La réponse ADEME  
     
 

Un meilleur confort thermique,
une consommation énergétique réduite de 60 %, des charges locatives en baisse. Les anciens habitants de la tour Corse, comme les nouveaux, apprécient. « Avant les travaux de réhabilitation, les appartements de cet immeuble de 18 étages consommaient 178 kWh/m2, rappelle Dominique Birrien, ingénieur en charge de l’énergie dans les bâtiments et de la HQE à la délégation Pays-de-la-Loire de l’ADEME. Aujourd’hui, leur consommation atteint 71 kWh/m2, au-dessous des 80 kWh préconisés par le Grenelle Environnement pour les logements existants. » Ainsi, les performances des logements atteignent le niveau de la réglementation RT 2005 relative aux bâtiments neufs.

 
 
 

 

Pays-de-la-Loire
Des HLM réhabilités tour à tour

Rénovation à tous les étages : une tour HLM des années 1970, à Nantes, a été désossée puis transformée de fond en comble. Après deux ans de travaux, les appartements sont mieux distribués, et la facture énergétique réduite de 60 %. Une autre tour est en cours de réhabilitation.

Les locataires de la tour Corse, dans le quartier Malakoff, à Nantes, peuvent se réjouir: après deux ans de travaux, leurs appartements HLM, refaits à neuf, respectent la réglementation thermique RT 2005 et consomment moins d’énergie. « Les résultats très intéressants de cette opération de rénovation montrent que les bâtiments des années 1970, souvent de qualité énergétique médiocre, peuvent être sensiblement améliorés », indique Dominique Birrien, ingénieur chargé de l’énergie dans les bâtiments et de la HQE à la délégation Pays-de-la-Loire de l’ADEME.
Cette opération de renouvellement urbain s’inscrit dans le cadre du Plan Climat de la communauté d’agglomération de Nantes Métropole. Elle a été réalisée en concertation avec les habitants : « Nous les avons réunis pour leur expliquer les modalités du chantier, explique Patrick Elias, directeur de La Nantaise d’Habitations, propriétaire de la tour. Nous leur avons aussi demandé ce qu’ils souhaitaient pour leur nouveau logement. »
Afin de connaître l’ampleur et la nature des travaux à réaliser, l’ADEME a contribué à la mise au point de diagnostics énergétiques préalables, réalisés par le bureau d’études I2C. « Nous nous sommes alors aperçus que, pour atteindre nos objectifs d’économie d’énergie, la tour devait être lourdement rénovée », ajoute Patrick Elias.
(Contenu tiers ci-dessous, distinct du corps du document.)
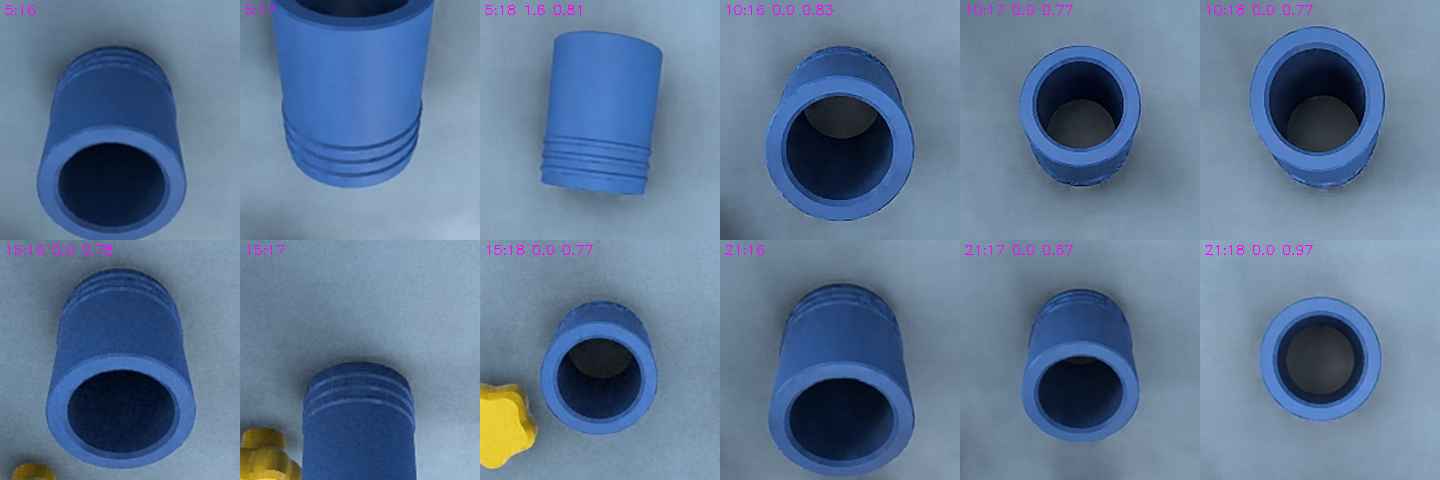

Une forte surprise pour les locataires
« Les travaux ont débuté à l’été 2005. Ils ont été réalisés par tranches de quatre étages, avec un étage tampon pour éviter les nuisances sonores, explique l’architecte, Pierre Thabart. Nous avons déshabillé complètement chaque niveau, en ne gardant que les murs porteurs, pour reconstituer des appartements plus grands, plus lumineux, mieux isolés et moins sonores. » Un bardage composite en résine et fibres minérales et de la laine de verre ont été posés en façade. L’isolation et l’étanchéité du toit-terrasse ont été refaites.
À l’intérieur, les murs ont été recouverts par un isolant constitué de polystyrène expansé à haute densité et de placoplâtre. Les volets et les menuiseries ont été remplacés, les loggias fermées par des fenêtres teintées, pour éviter la réverbération du soleil. Au rez-de-chaussée, un flocage de fibres minérales a été projeté sur les plafonds. L’ADEME et le conseil régional des Pays-de-la-Loire ont financé un cinquième des 500 000 euros du volet énergétique des travaux.
La tour Corse compte désormais 80 appartements, contre 72 à l’origine, plus agréables, mieux distribués, et, pour certains, plus spacieux. « Pour les locataires, la surprise a été très forte », souligne Pierre Thabart.
Une seconde tour, construite à la même époque, est réhabilitée avec les mêmes exigences par La Nantaise d’Habitations, toujours avec l’aide de l’ADEME. Le chantier, entamé début 2008, prévoit même l’introduction de l’eau chaude sanitaire solaire.